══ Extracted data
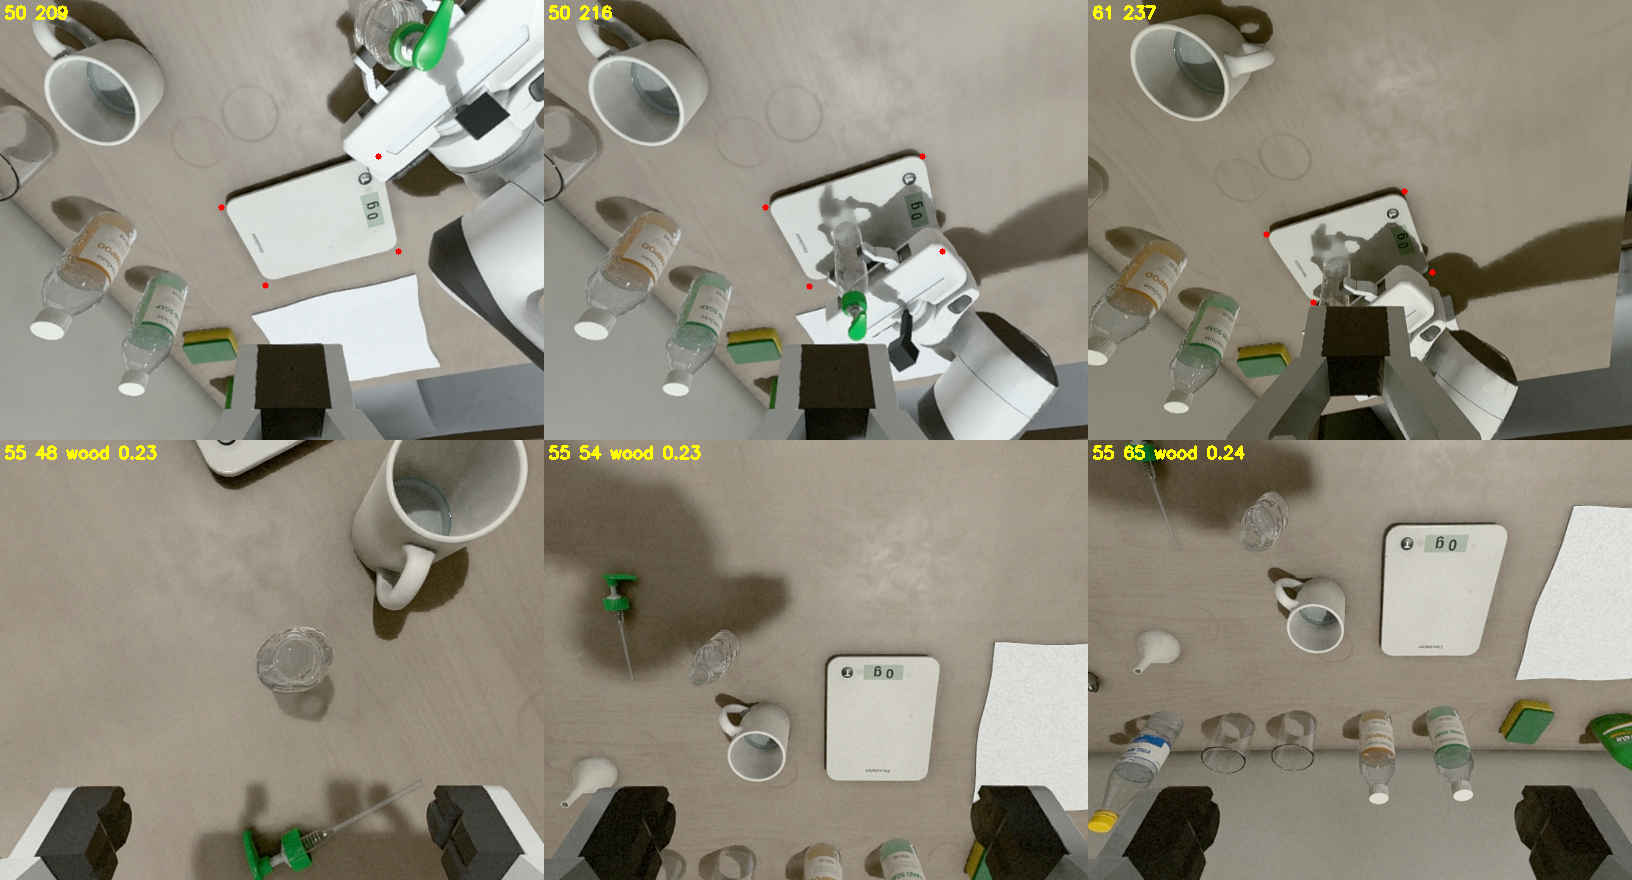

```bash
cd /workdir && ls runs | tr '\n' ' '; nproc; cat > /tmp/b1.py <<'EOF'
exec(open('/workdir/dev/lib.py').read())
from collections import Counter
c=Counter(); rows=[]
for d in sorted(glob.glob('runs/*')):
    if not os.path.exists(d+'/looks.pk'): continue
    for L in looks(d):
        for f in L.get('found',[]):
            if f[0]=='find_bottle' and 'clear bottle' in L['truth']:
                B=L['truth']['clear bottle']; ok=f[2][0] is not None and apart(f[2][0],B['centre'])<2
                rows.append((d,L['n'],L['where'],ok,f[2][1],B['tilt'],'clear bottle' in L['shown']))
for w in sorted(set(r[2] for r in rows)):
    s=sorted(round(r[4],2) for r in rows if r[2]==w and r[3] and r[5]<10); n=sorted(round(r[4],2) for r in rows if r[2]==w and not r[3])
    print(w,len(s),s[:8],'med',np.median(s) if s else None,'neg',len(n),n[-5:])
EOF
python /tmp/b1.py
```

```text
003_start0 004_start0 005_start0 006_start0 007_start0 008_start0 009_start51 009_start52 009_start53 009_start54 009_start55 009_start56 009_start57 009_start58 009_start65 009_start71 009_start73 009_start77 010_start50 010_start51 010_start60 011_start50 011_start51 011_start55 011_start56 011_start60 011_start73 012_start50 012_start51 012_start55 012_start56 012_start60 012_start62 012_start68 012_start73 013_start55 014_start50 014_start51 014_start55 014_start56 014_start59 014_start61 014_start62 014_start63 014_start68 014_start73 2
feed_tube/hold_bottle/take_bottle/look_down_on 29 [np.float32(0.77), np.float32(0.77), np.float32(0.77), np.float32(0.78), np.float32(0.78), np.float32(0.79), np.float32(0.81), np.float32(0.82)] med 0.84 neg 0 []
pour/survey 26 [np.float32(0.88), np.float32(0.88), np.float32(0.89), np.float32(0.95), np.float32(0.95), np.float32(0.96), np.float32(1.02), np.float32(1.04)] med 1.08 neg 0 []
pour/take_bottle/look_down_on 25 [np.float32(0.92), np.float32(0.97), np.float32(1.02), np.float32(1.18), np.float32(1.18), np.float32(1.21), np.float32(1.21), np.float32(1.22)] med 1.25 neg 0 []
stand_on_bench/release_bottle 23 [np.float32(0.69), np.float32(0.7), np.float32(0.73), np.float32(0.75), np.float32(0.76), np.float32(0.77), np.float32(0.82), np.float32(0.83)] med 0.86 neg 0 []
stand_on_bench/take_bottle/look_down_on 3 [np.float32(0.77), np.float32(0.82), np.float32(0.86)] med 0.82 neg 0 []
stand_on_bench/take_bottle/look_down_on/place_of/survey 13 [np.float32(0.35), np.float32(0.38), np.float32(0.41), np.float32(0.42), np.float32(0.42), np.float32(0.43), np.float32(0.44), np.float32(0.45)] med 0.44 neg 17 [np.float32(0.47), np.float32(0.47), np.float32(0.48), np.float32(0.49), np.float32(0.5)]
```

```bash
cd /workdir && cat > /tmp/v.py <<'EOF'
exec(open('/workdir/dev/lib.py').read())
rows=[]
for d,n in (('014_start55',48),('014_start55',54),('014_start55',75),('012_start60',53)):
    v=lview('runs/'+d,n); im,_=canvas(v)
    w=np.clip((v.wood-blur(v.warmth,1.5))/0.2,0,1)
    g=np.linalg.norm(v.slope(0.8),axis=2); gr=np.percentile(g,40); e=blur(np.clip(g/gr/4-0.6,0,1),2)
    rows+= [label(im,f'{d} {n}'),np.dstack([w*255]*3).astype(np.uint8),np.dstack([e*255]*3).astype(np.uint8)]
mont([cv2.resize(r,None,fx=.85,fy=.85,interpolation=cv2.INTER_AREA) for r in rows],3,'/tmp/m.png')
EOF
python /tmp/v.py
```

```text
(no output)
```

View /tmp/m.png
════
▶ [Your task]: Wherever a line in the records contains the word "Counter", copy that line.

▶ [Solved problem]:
from collections import Counter
c=Counter(); rows=[]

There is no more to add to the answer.